The integration of Renewable Energy Sources (RESs), particularly solar PhotoVoltaics (PVs) has become an imperative aspect of sustainable energy systems. In this pursuit, accurate and efficient simulation tools play a pivotal role in optimizing the performance of PV systems. Traditional simulation approaches, while effective, are often characterized by computational complexities and time-intensive processes. This paper introduces a groundbreaking paradigm in solar energy modeling by harnessing the power of Artificial Neural Networks (ANNs) to revolutionize the accuracy and reliability of PV system simulations.
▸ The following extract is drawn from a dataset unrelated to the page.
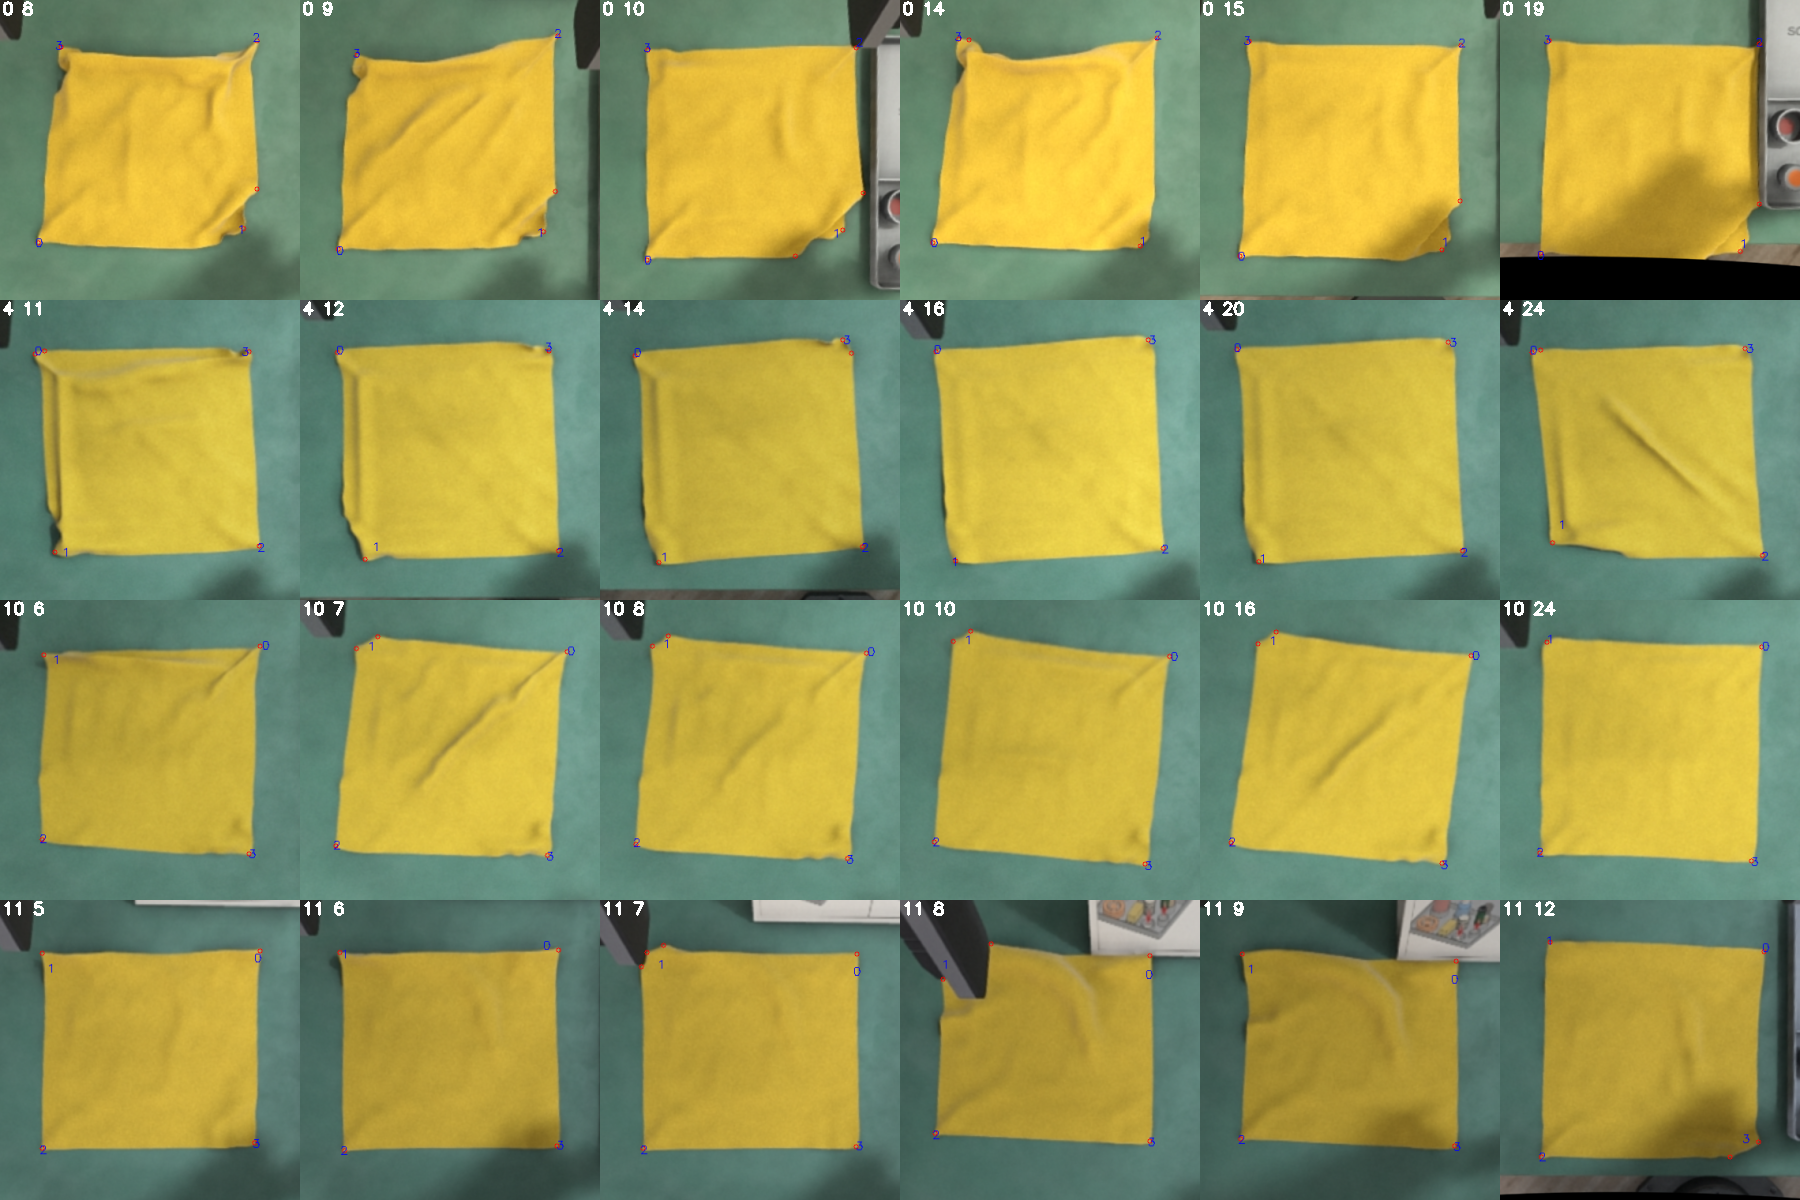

In this work, an hourly, daily, monthly and yearly comparison of the electrical energy obtained with the 5-parameter model and those obtained with the ANNs was developed. For this purpose, a very wide ensemble of localities around the world and types of PV systems were considered in the training and validation phase. ANNs exhibited a maximum mean absolute relative error of 3.5% during training and consistently maintained hourly relative errors below 5% across diverse localities during validation. Hourly power forecasting remains acceptable also in localities with extreme weather conditions. Monthly errors peak at high negative and positive latitudes in summer months when daylight duration exceeds nighttime. However, in the least accurate locality, yearly energy forecasting yielded a maximum error of 8%. Empirical equations based on the trained ANNs are proposed and a relative input-output importance criterion was applied to detect the impact of air temperature and solar radiation on the performance of each PV module. The proposed ANNs demonstrate significant utility in decision-making and real-time processes, providing a valuable framework for managing energy flows within a network and predicting energy production during specific time intervals. This alternative approach surpasses conventional dynamic simulation methodologies found in existing literature in terms of computational cost with comparable accuracy.